Ojeada al acuerdo

Domingo, 2 de Agosto de 2020
Tres masacres en el área del Catatumbo, mientras en Tibú en lo corrido de 2020 la ola sangrienta le ha arrebatado violentamente la vida a 44 personas.

En el acuerdo de paz entre el Estado colombiano y la desmovilizada guerrilla de las Farc hay un aspecto relacionado con el Plan Nacional de Salud Rural, que según la observación del Instituto Kroc, no está todavía habilitado ni implementado.

Pero vamos por partes. Primero debemos decir que ahí se plantea la construcción y el mejoramiento de la infraestructura para la salud rural sobre la base de un diagnóstico amplio y participativo; la adopción de un enfoque diferencial y de género; la creación de un modelo especial de salud pública para zonas rurales dispersas; y  un sistema de seguimiento y evaluación permanente para garantizar la calidad y oportunidad de atención.

En segundo lugar hay que reconocer que la organización Kroc hace parte del componente internacional de verificación incluido en el punto sexto del pactado y por ello es importante su notificación al Gobierno Nacional.

Incluso, Gerard Martin, el director del instituto, le dijo a La Opinión que  sería una gran oportunidad avanzar en eso, porque son herramientas muy importantes en este contexto de la COVID-19 para regiones como el Catatumbo, por ejemplo.

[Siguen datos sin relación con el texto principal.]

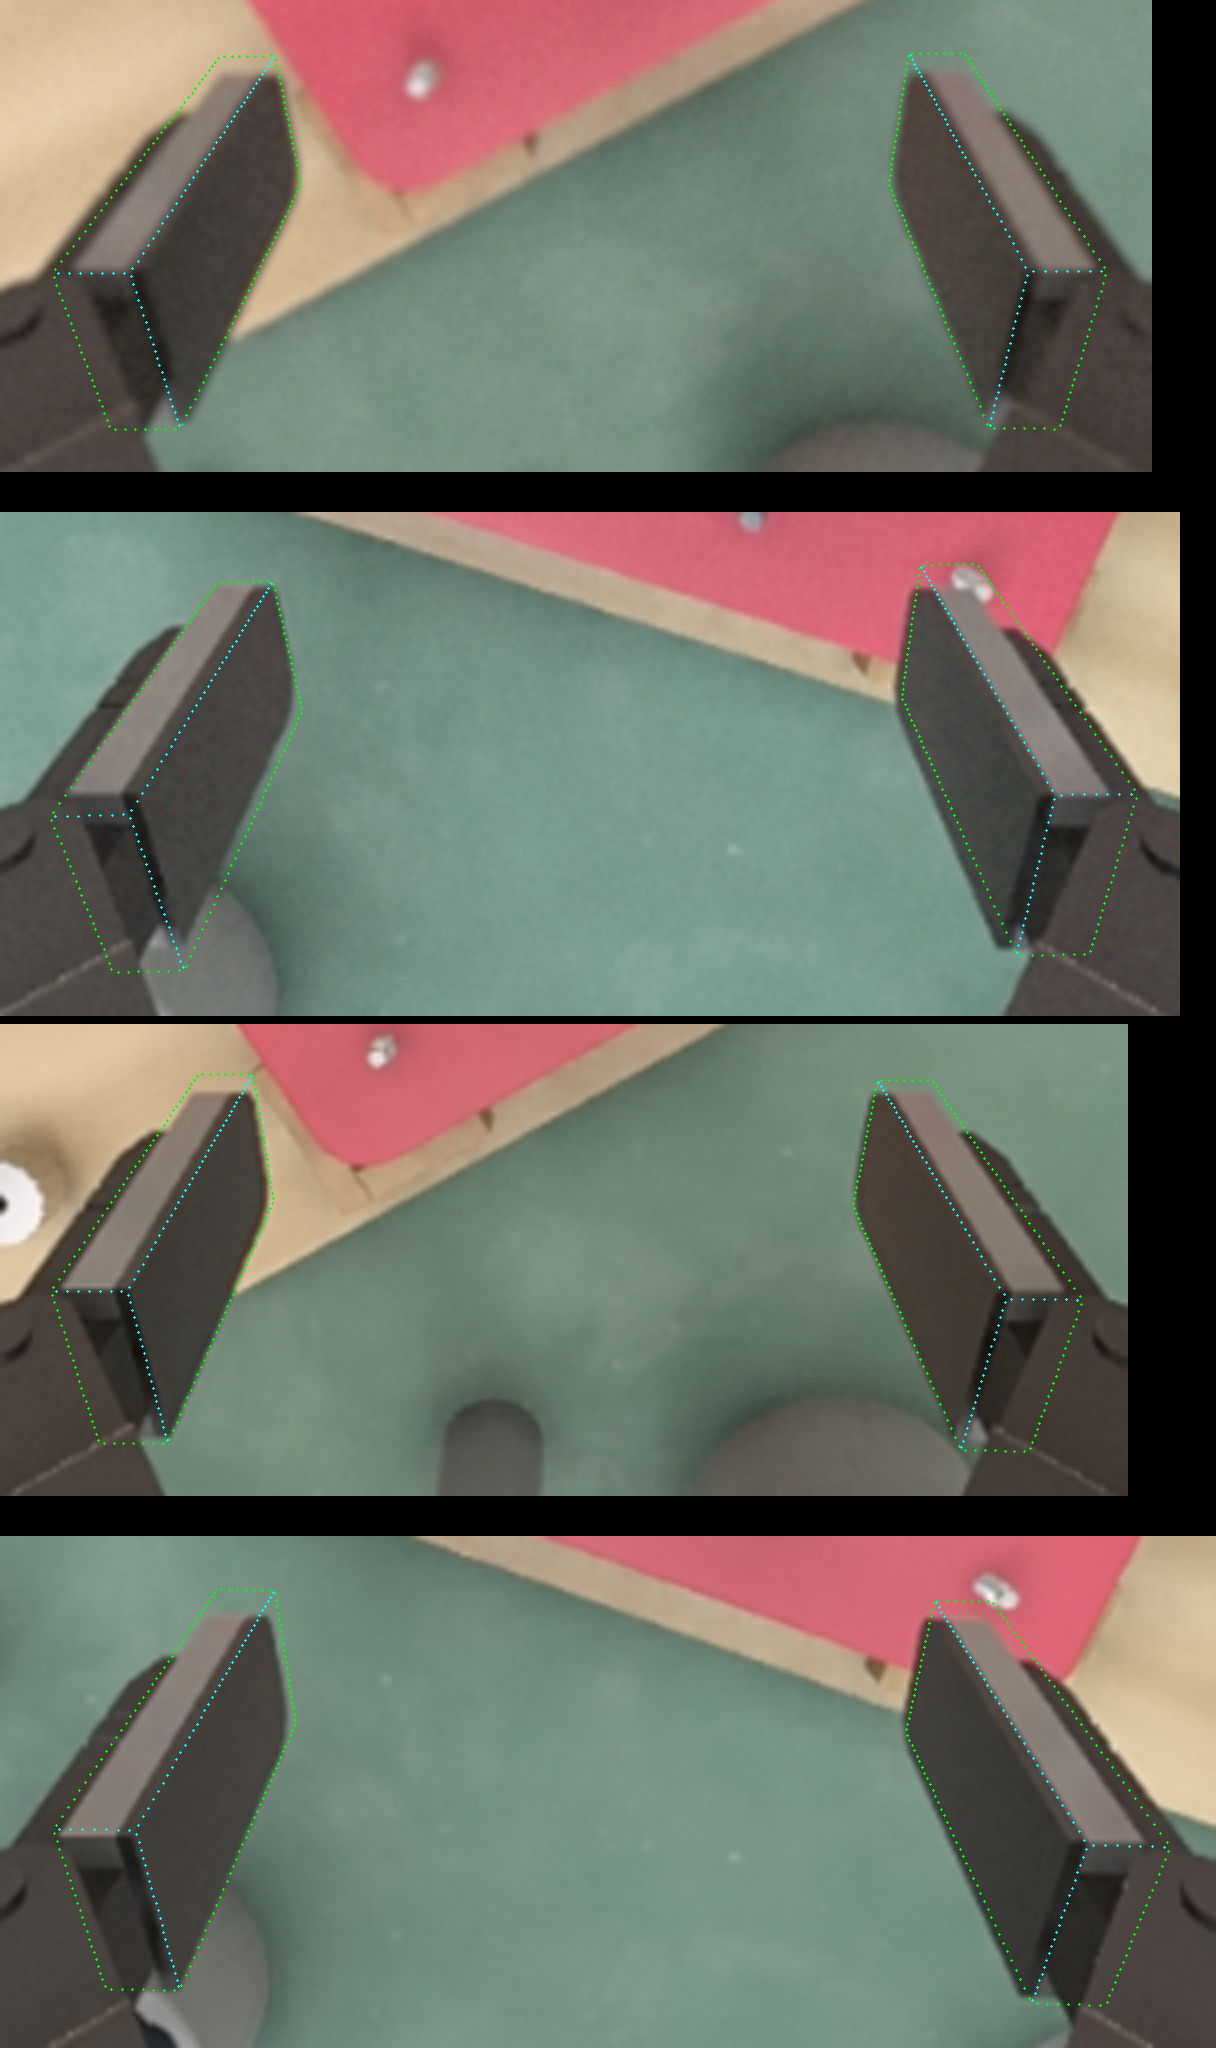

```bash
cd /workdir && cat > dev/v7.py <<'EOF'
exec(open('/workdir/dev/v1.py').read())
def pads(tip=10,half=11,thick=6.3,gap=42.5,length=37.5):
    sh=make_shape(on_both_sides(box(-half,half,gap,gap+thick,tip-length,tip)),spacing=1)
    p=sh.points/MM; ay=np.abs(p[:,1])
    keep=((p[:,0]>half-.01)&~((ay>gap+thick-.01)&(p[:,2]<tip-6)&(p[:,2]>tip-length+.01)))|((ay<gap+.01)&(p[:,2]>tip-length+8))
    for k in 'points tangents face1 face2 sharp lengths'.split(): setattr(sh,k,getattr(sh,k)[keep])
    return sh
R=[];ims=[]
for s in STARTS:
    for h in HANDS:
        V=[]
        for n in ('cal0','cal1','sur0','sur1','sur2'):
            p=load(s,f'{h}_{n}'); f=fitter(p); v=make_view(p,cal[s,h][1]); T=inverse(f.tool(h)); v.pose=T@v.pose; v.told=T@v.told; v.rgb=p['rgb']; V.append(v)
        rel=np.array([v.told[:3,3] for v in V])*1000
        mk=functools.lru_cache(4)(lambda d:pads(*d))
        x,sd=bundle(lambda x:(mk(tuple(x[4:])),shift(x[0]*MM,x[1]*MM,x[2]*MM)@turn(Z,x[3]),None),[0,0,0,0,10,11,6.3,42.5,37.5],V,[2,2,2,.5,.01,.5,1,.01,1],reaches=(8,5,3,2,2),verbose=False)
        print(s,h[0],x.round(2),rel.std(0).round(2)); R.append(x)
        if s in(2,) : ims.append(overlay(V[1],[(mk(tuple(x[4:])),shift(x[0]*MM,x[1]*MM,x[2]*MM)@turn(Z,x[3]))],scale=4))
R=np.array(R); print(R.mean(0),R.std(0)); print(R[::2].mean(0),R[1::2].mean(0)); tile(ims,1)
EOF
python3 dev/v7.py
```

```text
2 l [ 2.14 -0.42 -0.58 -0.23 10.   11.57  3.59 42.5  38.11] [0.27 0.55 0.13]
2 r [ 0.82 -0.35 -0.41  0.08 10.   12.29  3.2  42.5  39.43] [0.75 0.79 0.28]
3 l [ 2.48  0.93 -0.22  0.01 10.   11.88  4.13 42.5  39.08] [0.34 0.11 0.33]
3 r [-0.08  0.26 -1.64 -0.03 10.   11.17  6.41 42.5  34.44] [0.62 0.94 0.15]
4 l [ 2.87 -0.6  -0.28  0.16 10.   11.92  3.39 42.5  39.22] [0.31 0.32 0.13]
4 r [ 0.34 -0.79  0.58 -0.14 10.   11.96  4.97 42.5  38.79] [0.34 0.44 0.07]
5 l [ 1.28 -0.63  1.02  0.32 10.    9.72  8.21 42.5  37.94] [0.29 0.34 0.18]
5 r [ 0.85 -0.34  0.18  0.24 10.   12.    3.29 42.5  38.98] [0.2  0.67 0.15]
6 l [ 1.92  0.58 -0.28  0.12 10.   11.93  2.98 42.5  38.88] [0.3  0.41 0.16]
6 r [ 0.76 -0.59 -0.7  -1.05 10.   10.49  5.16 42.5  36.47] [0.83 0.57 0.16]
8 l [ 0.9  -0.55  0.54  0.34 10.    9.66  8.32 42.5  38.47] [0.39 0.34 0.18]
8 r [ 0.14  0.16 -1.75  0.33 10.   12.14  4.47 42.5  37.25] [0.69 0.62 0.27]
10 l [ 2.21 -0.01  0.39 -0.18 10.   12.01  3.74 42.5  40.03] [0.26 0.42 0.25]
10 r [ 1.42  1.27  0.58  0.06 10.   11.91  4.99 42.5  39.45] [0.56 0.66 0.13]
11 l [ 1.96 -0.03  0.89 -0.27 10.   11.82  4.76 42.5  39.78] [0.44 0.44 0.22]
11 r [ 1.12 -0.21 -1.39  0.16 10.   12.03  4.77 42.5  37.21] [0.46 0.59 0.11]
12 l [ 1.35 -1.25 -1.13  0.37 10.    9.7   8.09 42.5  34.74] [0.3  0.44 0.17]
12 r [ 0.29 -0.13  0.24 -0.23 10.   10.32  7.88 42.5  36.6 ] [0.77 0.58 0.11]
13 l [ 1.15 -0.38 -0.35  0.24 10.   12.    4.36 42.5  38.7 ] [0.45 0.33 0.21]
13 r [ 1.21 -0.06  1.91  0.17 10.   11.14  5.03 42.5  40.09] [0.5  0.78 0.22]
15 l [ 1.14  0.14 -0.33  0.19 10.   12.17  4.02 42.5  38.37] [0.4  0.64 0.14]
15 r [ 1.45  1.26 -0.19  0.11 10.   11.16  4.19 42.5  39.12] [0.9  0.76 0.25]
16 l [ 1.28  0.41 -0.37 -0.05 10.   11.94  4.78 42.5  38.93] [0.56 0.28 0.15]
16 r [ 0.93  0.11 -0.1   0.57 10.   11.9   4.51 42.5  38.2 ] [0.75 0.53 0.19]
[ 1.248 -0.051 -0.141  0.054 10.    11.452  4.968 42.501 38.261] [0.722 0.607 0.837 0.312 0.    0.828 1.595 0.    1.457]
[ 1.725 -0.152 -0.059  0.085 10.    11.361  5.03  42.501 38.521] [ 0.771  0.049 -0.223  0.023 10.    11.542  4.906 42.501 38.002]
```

Y hablando de ese sector de Norte de Santander, la organización es partidaria de que en momentos que el proceso está entrando en una nueva fase territorial, se debe construir sobre los logros anteriores y transformar las zonas más afectadas por la violencia.

Lastimosamente esas palabras y consideraciones se estrellan contra una realidad que muestra tres masacres en toda esa área, aparte de que en Tibú en lo que va corrido del presente año la ola sangrienta le ha arrebatado violentamente la vida a 44 personas. 

Esta problemática fue tenida en cuenta por el instituto Kroc que precisamente se refiere a situaciones a las que lamentablemente pareciera que en el departamento ya nos hemos acostumbrado y que nos sigue como un lastre para lado y lado.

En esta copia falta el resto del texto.